As the house was built and the yard came into being, we dug up the bulbs in the fall and replanted them on the bank that sits on the edge of our driveway.  Trying to figure the best placement was a chore, but we finally decided on rows that we hoped would fill in with time.
That first spring followed an unusually mild winter.  The daffodils started to bloom long before it was really time for them to show their flowers.  And then we had snow on the first day of spring.  I have pictures of those yellow heads drooping under a cover of white.  But they survived.
This spring they are blooming in profusion.  The wonderful thing about daffodils is that they spread and, as they become settled, more flowers appear each spring.  I walk down to check on them and pick some for a bouquet or two in the house.  But mostly I like to leave them blooming there on the side of the hill.
I like to think that when we are no longer here  perhaps someone will drive up the road, spot those lovely spring blooms and think, "Some body who loved daffodils lived here a long time ago."  And they will smile to see those yellow rays of sunshine, growing on my hill.

Wednesday, March 25, 2015

Eternal Spring

The last few days have been full of promise.  And to think that a few short weeks ago we were dealing with snow and ice and all sorts of winter weather.  Such a relief to finally stand on the porch and feel the warmth of the sun on my face and hear the turkey's gobble on the far ridge.
This morning was a wonderful sight.  Fog early with the sun rising like a moon over the fog bank.  Bright, bright sunshine pouring like molten gold into my house.
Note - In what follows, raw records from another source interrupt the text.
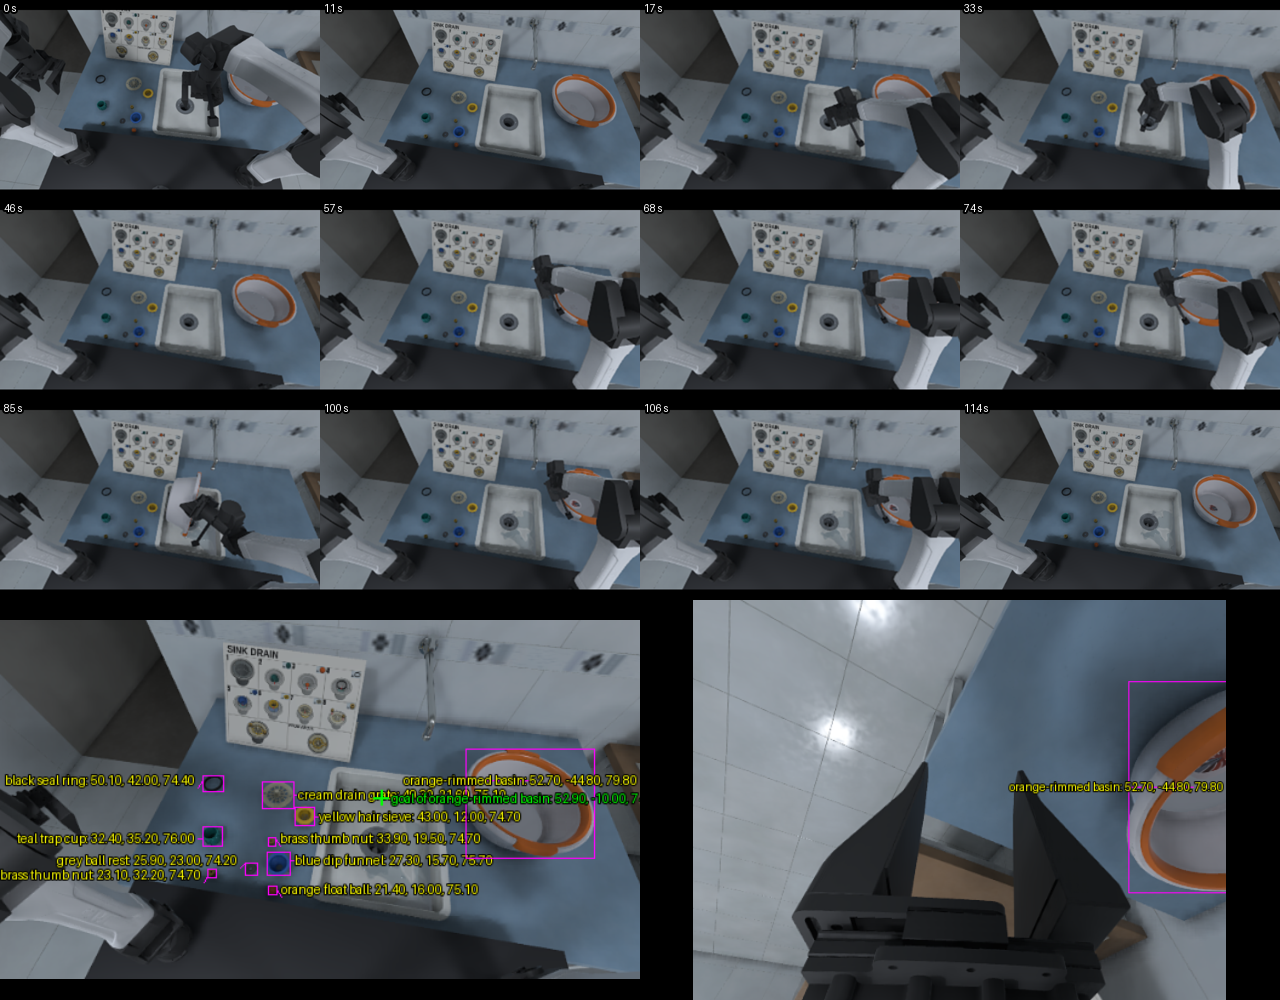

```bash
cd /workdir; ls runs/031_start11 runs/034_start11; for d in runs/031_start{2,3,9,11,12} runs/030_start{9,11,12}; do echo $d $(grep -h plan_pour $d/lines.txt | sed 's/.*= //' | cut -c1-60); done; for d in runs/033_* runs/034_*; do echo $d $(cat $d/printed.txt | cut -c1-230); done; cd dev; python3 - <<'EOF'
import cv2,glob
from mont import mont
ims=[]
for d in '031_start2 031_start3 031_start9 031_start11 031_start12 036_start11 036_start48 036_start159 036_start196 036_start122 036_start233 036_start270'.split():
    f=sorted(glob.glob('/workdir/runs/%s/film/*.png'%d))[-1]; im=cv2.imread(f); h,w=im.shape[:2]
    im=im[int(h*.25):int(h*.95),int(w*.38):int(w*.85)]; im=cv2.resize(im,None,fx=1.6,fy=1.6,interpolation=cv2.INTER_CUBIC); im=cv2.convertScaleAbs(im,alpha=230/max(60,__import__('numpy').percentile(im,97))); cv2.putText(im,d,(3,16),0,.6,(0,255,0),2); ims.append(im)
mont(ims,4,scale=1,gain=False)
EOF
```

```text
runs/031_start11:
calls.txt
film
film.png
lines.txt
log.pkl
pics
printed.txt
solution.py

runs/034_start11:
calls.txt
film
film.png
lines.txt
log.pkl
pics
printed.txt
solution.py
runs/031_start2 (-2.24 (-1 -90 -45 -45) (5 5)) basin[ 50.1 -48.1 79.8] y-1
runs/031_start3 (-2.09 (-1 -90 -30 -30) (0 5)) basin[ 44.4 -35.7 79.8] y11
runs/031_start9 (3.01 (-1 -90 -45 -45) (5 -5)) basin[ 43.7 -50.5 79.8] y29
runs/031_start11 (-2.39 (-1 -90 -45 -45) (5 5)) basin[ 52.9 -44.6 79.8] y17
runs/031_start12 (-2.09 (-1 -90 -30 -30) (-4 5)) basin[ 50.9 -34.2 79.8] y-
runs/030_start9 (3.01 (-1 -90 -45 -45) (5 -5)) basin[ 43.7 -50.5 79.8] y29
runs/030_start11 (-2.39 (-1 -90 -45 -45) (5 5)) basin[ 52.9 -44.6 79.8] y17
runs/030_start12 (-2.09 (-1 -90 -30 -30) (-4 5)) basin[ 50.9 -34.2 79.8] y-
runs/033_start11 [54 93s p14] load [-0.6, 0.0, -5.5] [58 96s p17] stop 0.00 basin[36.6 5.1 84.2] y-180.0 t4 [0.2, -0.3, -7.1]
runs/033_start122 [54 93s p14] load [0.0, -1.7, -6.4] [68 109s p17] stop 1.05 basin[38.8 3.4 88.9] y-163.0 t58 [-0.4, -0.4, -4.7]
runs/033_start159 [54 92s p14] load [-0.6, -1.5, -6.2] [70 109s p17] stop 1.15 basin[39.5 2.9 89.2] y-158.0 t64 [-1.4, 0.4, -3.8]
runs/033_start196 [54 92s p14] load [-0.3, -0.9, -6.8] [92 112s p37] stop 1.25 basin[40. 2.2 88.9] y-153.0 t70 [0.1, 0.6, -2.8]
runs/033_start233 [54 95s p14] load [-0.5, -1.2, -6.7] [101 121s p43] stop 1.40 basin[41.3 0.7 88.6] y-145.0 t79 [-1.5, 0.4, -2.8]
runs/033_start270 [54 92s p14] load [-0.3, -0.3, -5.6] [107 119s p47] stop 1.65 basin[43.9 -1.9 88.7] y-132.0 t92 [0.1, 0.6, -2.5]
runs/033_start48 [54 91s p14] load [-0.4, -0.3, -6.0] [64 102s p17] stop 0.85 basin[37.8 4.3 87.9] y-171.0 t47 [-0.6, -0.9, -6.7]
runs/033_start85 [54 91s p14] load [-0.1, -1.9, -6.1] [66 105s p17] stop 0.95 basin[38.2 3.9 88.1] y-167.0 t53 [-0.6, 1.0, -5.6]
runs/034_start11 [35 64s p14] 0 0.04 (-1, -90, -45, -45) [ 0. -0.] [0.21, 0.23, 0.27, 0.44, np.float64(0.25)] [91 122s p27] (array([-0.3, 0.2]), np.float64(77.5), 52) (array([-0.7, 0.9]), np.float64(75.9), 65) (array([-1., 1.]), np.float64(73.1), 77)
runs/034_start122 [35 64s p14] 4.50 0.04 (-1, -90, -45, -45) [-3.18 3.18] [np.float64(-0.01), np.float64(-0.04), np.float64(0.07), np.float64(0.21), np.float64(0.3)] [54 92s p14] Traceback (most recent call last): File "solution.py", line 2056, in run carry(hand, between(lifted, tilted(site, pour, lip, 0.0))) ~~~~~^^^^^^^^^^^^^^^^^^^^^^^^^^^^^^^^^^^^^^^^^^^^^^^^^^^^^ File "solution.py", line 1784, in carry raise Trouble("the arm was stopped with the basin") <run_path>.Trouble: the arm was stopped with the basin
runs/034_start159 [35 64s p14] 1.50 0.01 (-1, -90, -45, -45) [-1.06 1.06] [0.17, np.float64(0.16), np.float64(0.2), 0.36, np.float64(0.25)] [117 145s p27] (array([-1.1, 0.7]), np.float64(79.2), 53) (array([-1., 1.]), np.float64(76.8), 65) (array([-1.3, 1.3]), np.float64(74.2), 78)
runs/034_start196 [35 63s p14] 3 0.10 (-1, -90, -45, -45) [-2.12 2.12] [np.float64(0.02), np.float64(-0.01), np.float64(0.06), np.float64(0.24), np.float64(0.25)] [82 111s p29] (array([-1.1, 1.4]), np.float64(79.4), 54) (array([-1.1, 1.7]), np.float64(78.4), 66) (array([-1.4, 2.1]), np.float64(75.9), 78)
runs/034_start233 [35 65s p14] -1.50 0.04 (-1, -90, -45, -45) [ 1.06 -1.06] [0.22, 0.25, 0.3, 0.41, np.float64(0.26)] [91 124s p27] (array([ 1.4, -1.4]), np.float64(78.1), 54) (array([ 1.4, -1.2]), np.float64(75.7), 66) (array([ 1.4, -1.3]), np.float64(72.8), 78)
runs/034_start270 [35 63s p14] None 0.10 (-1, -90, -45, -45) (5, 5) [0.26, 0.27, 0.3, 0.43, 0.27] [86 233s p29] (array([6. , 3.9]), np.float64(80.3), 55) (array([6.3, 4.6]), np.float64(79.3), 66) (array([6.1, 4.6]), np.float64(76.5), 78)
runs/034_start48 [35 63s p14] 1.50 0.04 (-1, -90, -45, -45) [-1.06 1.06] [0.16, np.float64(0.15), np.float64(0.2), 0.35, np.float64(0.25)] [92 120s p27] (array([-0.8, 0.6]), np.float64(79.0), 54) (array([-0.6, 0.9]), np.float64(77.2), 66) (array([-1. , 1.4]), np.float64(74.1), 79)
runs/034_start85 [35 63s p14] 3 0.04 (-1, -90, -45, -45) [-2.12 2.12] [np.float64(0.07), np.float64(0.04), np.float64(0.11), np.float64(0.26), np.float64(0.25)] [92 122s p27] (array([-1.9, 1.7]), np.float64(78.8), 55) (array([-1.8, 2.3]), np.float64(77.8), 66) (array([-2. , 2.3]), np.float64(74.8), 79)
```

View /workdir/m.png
And as I sat in my chair I was amazed at how that light seemed to seep into each corner and give it life.
From the porch, as the fog lifted, I could see  blades of grass  festooned with spider webs, crystal strands of diamond dew glistening in the sun.
Yesterday, before the storm arrived with threatening clouds and hail and wind, the sky was that unbelievable springtime blue.  White wisps of cotton were sailing over the hills as I drove into town.  How beautiful spring is here in the Ozarks. 
And it set me to thinking about the eternal nature of change in our world.  All of the trials and troubles, war and mayhem that we live with daily is just temporary.  Years and years ago, before we even set foot here in this wild and rocky land, the spring sky was just as blue.  The wild flowers sprang up to bloom and go to seed.  The turkeys sought their mates.  The deer browsed in field and forest.  And long after you and I are gone it will still be spring.  And some other eyes will grow to love the ever changing and eternal promise of this season of renewed life, and hope for the future.

Friday, March 13, 2015

Pushing spring....

Every day I am looking for signs of spring.  I don't know why I am so impatient this year.  We had a fairly mild winter, just as the weather forecasters said, for all the months up until February.  And then the weather gods decided to teach us a lesson or two.
Cold, bitter cold.  Wind, freezing wind.  Day after dreary day of clouds and gloom and blustery air driving the birds into the woods and all the little animals back into their safe and warm hide-away. 
I tried to find ways to keep my spirits up, but even I was bowing to the pressure and weight of what was happening outside my window.
And then the snow.  And the ice.  And the snow again.  Just when my heart was ready to break out of its winter mode, another Arctic blast from the north would arrive on my doorstep.
Every morning I would get up and see if I could see the sun, just a little ray of pink and yellow peeping over the clouds to the east.  And most mornings there was nothing but grey and more grey.  My heart would groan and ache.  I so wanted winter to end, right then.  But my pleading fell on deaf ears.
And then, just as suddenly as it began, the time of late winter dreariness ended.  The sun came out.  The birds started to gather on the tree tops and greet the new day.  Nest building began again.  I even saw a few green shoots coming up through the brown thatch.
And wonder of wonders, ice melted, snow banks disappeared and the sun came back into the sky.  All in the matter of a few days my winter world turned back into a place where I could begin to feel the warmer air pushing up from the south and the breeze softened with the promise of spring.
Now we have rain.  And mud.  And the certain knowledge that winter is over.  We may get a few more cold days.  We may even be visited with a late snow.  But I can feel it in my bones.  Spring is on its way. 
I don't know about you, but I am more than ready for it.  Welcome spring.  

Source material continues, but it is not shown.